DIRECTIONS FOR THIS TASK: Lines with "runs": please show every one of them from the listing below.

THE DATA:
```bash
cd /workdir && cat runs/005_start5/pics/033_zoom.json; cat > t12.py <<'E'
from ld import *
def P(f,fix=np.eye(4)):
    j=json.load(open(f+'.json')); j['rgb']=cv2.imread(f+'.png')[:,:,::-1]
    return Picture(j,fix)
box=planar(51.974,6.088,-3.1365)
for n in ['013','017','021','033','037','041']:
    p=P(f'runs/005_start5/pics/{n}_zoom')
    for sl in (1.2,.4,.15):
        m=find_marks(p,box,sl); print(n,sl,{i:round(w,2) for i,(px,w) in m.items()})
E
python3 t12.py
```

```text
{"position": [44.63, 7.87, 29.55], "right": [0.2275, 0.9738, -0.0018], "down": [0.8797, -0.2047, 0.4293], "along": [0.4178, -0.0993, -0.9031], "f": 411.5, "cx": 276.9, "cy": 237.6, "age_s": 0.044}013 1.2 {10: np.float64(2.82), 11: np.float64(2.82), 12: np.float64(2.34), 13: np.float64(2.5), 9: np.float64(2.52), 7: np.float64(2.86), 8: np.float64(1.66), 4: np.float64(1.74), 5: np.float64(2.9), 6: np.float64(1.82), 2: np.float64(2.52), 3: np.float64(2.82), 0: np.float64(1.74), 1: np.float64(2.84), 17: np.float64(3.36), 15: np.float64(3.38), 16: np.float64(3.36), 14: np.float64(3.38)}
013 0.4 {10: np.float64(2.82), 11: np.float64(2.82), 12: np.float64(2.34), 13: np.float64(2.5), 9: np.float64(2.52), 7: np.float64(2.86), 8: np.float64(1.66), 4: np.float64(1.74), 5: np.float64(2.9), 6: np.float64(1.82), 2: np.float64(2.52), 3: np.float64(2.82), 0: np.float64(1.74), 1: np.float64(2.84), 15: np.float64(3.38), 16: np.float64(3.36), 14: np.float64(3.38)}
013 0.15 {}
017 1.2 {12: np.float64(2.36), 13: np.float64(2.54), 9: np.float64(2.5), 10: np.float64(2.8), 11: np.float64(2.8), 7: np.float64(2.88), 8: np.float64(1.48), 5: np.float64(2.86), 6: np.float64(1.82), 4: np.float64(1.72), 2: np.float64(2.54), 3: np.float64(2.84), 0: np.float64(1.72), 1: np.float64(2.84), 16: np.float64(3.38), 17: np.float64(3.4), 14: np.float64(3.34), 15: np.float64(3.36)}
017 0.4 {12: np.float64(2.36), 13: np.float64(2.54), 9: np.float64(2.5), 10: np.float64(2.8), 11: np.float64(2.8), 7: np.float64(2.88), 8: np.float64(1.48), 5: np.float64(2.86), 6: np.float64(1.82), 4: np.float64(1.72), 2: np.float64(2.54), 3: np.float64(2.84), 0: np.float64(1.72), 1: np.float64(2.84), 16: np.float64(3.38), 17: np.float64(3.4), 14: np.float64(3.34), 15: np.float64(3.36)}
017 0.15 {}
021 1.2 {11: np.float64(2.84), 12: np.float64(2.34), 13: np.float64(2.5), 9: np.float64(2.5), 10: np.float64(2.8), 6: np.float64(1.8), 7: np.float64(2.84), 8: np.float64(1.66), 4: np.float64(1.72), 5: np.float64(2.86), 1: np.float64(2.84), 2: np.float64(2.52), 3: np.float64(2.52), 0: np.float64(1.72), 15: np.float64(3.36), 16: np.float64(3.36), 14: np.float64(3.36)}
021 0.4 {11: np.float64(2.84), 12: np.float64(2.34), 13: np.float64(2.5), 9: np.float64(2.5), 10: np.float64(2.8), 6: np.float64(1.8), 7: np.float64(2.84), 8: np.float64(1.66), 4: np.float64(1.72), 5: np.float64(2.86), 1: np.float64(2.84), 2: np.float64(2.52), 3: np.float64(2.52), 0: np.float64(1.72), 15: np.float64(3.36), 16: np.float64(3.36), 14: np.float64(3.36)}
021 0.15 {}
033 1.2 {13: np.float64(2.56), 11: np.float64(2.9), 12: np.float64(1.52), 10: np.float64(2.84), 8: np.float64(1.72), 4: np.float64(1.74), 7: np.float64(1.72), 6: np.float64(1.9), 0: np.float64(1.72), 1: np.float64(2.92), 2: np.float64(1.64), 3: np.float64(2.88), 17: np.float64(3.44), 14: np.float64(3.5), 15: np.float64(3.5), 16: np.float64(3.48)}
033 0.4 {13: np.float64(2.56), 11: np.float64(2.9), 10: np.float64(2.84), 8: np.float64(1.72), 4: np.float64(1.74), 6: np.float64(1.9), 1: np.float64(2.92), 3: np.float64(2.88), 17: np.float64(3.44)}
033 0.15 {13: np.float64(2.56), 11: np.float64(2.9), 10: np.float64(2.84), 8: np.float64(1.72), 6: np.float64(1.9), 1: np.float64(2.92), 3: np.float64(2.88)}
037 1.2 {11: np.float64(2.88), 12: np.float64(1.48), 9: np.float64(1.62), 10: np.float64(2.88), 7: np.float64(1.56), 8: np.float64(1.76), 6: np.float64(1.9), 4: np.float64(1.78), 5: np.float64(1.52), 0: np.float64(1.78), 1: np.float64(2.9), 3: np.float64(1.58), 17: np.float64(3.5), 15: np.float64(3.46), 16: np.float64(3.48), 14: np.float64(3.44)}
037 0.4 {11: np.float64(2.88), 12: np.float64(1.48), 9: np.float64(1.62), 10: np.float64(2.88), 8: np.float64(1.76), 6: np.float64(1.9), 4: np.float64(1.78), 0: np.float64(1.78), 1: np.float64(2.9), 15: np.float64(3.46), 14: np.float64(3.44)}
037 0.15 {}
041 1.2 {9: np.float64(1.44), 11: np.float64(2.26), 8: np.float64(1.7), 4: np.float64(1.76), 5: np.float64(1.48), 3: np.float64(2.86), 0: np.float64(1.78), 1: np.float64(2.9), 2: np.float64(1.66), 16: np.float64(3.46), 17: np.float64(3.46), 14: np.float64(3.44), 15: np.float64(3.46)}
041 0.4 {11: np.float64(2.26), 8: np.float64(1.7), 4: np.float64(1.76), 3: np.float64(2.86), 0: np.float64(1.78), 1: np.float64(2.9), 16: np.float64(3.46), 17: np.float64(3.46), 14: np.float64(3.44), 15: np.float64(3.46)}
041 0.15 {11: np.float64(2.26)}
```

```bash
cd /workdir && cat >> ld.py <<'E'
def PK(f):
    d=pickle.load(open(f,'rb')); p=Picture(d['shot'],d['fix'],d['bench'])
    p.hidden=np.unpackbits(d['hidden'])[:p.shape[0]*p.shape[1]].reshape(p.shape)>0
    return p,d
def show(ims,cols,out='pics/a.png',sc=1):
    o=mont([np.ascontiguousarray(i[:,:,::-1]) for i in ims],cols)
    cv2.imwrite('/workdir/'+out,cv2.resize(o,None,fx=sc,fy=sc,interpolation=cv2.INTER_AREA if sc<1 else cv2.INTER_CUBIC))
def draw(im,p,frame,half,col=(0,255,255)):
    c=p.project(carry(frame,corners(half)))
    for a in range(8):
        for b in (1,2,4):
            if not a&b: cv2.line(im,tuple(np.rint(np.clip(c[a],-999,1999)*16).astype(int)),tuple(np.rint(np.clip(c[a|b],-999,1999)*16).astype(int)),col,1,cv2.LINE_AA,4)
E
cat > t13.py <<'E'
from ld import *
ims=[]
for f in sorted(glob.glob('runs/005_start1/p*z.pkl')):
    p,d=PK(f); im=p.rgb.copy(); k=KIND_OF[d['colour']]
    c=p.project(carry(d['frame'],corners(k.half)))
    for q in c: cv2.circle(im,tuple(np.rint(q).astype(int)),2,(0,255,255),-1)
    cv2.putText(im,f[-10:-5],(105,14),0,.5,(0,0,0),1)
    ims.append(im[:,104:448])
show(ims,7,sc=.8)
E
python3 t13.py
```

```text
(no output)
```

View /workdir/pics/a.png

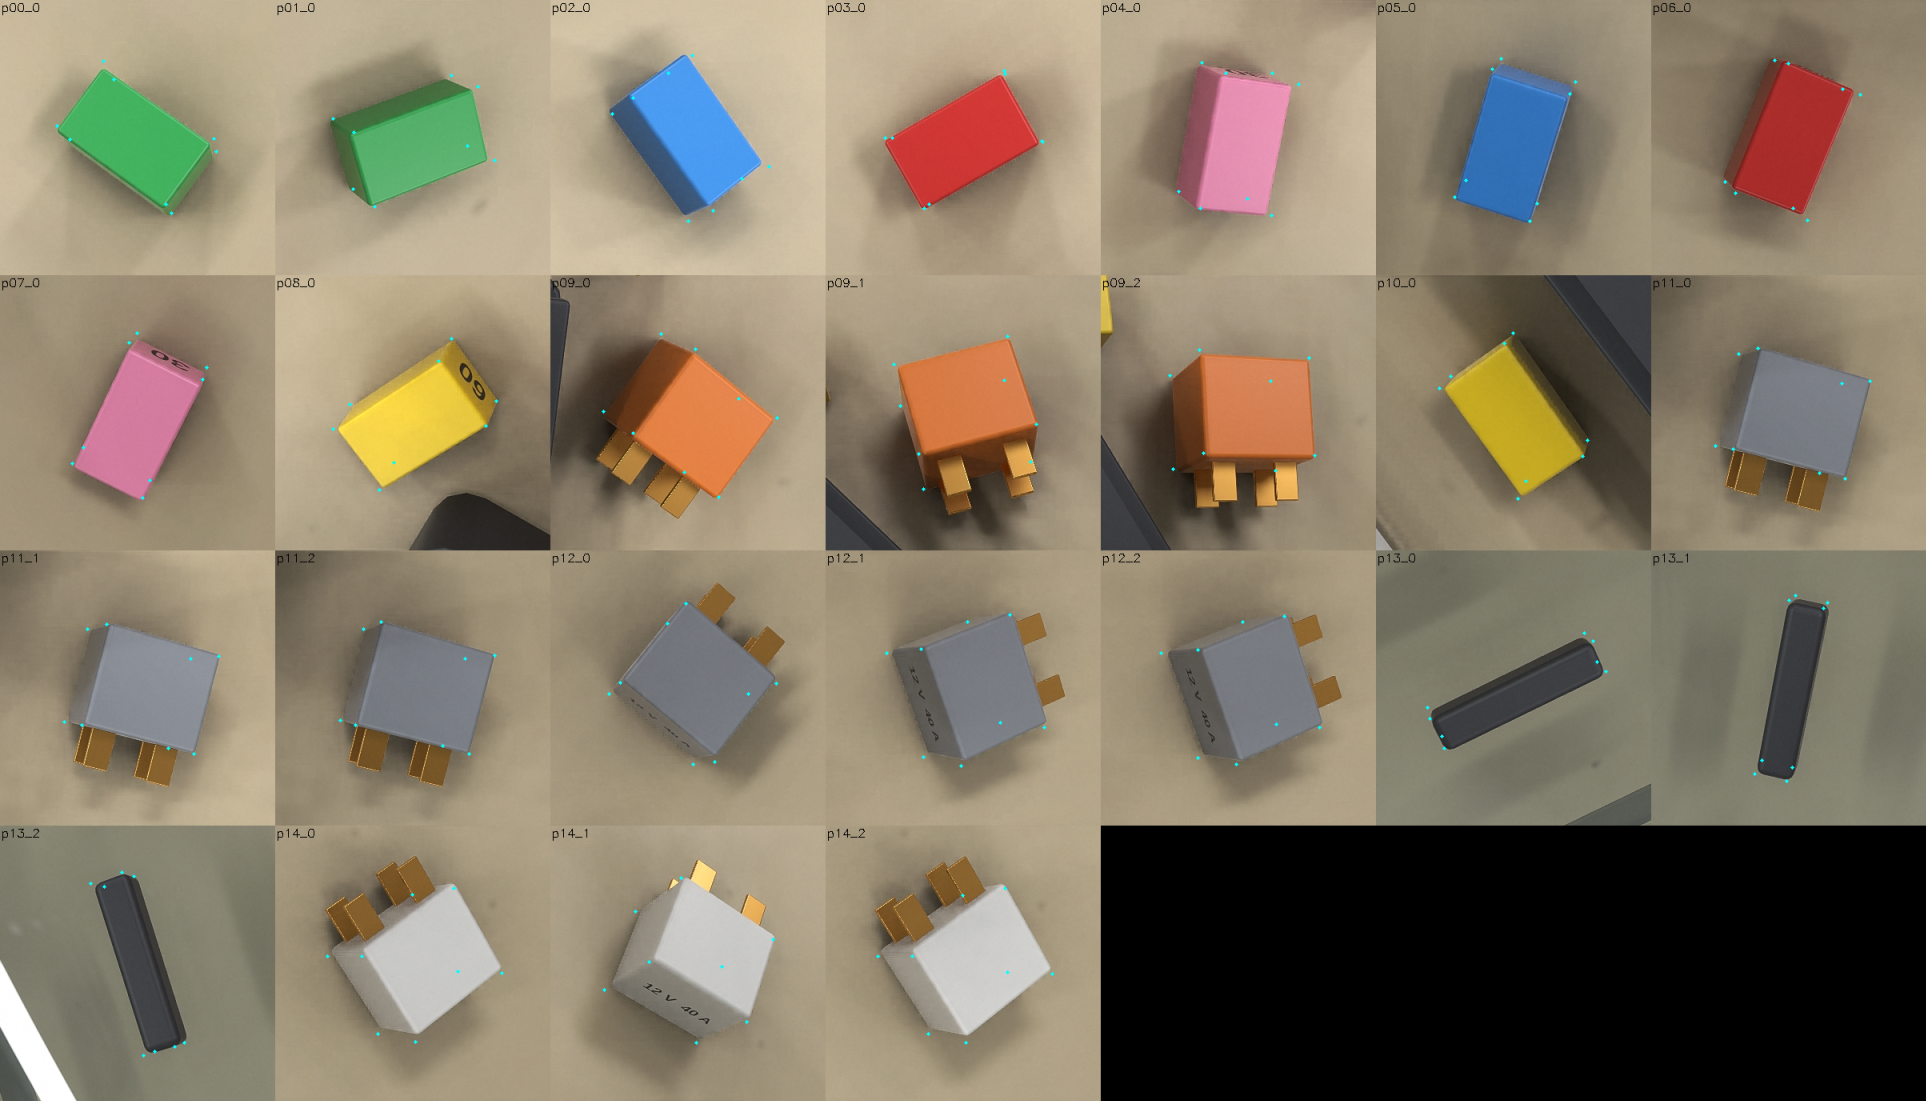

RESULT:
cd /workdir && cat runs/005_start5/pics/033_zoom.json; cat > t12.py <<'E'
    p=P(f'runs/005_start5/pics/{n}_zoom')
for f in sorted(glob.glob('runs/005_start1/p*z.pkl')):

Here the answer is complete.